Прошу медсестру принести футболисту повязку. Она отвечает, что надо позвонить на склад, поскольку в отделении только маленькие. Не рассчитаны на таких гигантов.
– Да уж, найдите мне побольше, – соглашается Олег.
– Я вернусь, чтобы выписать вас, – говорю ему вскоре и ухожу. Снова иду посмотреть, как там Александра. Оказывается, к ней прибыл наш психиатр, они общаются.
– Она немного успокоилась. Это хороший признак, – рассуждает Маша. – Он уговорит её.
– Откуда ты знаешь?
– Должен.
– Эллина Родионовна? – подходит администратор.
– Да?
– Это Вениамин Павлович Розенко, отец Николая, мальчика из школы.

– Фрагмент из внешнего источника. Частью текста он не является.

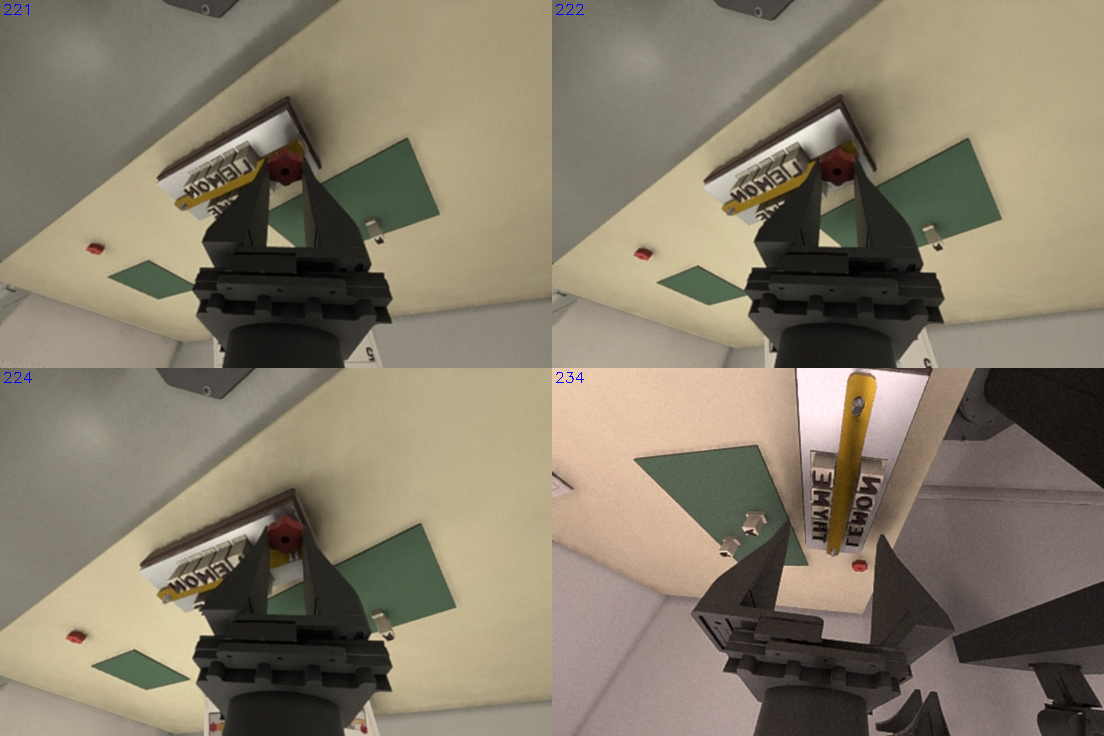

– Да, да. Здравствуйте. Ваш сын в операционной.
– Что с ним?
– Он ранен в ногу и в плечо. Хирурги устранят эти повреждения, но одна пуля проникла в сердце.
– Ему попали в сердце?
– Нет, нет. Пуля прошла туда по вене, но само сердце не задето. Вот и всё.
– Её могут вынуть?
– Мы проводим вас наверх, где вам дадут более свежую информацию.
– Я провожу вас, – говорит администратор и уводит мужчину.
Возвращаюсь к разговору с Машей, и к нам сразу присоединяется Вистингаузен.
– Конечно, она эмоционально нестабильна, – сообщает он. – Возможно, у неё депрессия и даже изменение личности.
– Вы признаете её невменяемой?
– Но признаков психоза нет. Она осознает, что отказываясь от кесарева стечения, рискует жизнью ребёнка.
– Точнее, убивает его.
– Она берет на себя этот риск, – пожимает плечами коллега.
– Всё не так. Она хочет этого. Она для этого воткнула в себя нож.
– У нас нет доказательств, – замечает Олег Михайлович.
– Она опасна для других.
– Для кого?
– Для ребёнка.
– Он не считается, пока он часть её тела. Кесарево нужно, чтобы спасти её жизнь.
– Должно быть какое-то средство, – пытаюсь убедить Вистингаузена мне помочь.
– Поймите: без судебного решения её нельзя госпитализировать.
– На судебные дела нет времени. Ребёнок не может ждать.
– А вы попробуйте. Наши юристы знают сговорчивых судей. Напишите заявление.
– Хорошо.
Соглашаюсь, а сама думаю: ну, и к кому мне обратиться? Счёт идёт не на недели или дни, а буквально на часы. И тут мне приходит на ум одно имя: Никита Гранин. Насколько мне известно, от отца ему, что называется по наследству, достались большие связи. Теперь настало время ими воспользоваться, чтобы спасти нерождённого малыша.